These hard working hands bathed babies and emptied bed pans for patients in a hospital during WWII. They ran a manually operated elevator in an office building and packed fruit from an orchard. Later, those same strong hands helped her husband run a family farm. They pumped water for livestock, planted and weeded gardens, and canned the produce.
Efficient hands lovingly cared for her family's needs. Skilled hands cooked and baked until the kitchen was filled with mouthwatering aromas. Nimble fingers pinned dazzling white shirts on a clothesline for her husband's new political career. Gentle hands rocked babies and fluffed pillows of sick children. Firm hands disciplined but were swift to wipe away tears and give hugs. And even after more than six decades of marriage, these hands still care for her husband.
Creative hands wrote notebooks full of poetry. They embroidered beautiful linens and pictures, sewed doll clothes, and styled the neighbor ladies' hair.
Hospitable hands welcomed friends and family. Compassionate hands held the hands of others throughout grief and hardship.
Sometimes, these hands expressed frustration. A line from one of my mother's poems described a less than perfect cake decorating attempt, “My palsied fist I can't control, while listening to rock and roll.”* Another time, a cake came from the oven full and fluffy but within minutes deflated to a lopsided, clay-like mound. Determined hands painstakingly tried to mask the flaw with frosting until patience reached an abrupt end. Angered hands dove into the gooey mass with vengeance, pulverizing that culinary disappointment. Within seconds, hands dripping with evidence of cake mutilization hung limply over their victim while my mother's horrified expression sent me into peals of laughter. And then those same hands calmly cleaned everything and began the cake baking process again—guilty hands doing penance.
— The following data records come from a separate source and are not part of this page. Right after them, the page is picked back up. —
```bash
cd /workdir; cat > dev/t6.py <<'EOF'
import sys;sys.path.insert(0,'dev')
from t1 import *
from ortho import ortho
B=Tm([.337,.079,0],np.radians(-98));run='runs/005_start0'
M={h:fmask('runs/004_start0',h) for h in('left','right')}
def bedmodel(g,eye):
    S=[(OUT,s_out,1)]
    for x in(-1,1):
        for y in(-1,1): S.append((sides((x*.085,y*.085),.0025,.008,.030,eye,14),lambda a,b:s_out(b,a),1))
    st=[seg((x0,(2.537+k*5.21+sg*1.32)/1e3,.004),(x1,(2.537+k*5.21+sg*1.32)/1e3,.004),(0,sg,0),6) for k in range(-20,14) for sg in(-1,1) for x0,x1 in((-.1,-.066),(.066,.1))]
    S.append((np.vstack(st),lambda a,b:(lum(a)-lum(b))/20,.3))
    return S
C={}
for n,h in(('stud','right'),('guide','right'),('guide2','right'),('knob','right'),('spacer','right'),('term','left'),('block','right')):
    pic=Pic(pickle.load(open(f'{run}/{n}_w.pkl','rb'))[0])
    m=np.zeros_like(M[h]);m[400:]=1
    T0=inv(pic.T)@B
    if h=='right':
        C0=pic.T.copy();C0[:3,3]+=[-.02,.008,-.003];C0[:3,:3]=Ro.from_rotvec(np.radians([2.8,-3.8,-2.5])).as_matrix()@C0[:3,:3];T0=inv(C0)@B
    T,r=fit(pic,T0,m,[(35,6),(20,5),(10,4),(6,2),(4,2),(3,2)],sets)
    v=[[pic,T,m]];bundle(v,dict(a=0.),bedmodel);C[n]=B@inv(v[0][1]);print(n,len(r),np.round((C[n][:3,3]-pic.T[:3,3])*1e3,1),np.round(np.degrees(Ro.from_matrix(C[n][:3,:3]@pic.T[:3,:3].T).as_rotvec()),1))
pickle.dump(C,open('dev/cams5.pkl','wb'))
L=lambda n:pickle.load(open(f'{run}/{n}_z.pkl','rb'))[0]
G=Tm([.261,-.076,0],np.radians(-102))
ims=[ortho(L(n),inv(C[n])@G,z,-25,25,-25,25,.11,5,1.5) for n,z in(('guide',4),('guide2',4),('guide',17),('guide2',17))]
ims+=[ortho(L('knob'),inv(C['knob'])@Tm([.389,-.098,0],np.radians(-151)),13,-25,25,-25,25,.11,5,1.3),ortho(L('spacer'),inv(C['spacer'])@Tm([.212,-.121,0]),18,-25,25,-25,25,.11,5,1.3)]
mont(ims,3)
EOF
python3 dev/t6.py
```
Most importantly, these hands folded in prayer. Daily, my mother brought concerns for her family to the Lord. With her earthly hands, she offered tangible help in any way she could.
I was a teenager when Mom began to examine her hands and say, “My hands look like my mother's. I used to watch her sew on her treadle machine for hours. She had arthritis bumps on this finger, too. Poor Mama. She had a hard life.”
My mother once held my grandmother’s hands the way I now hold hers. I glanced down at my own hands. In that instant, I saw my mother’s hands at my age and I thought, “My hands look like hers. Poor Mom, she had a hard life.” Then I wondered if my daughter would hold my hands like this some day and think these thoughts.
Soon--much sooner than I want to contemplate--there will be another pair of hands that will hold my mother’s. His hands will dry all her tears and take away her pain. He will reward her for the work of her hands here on earth.
Until then, I will hold these precious hands.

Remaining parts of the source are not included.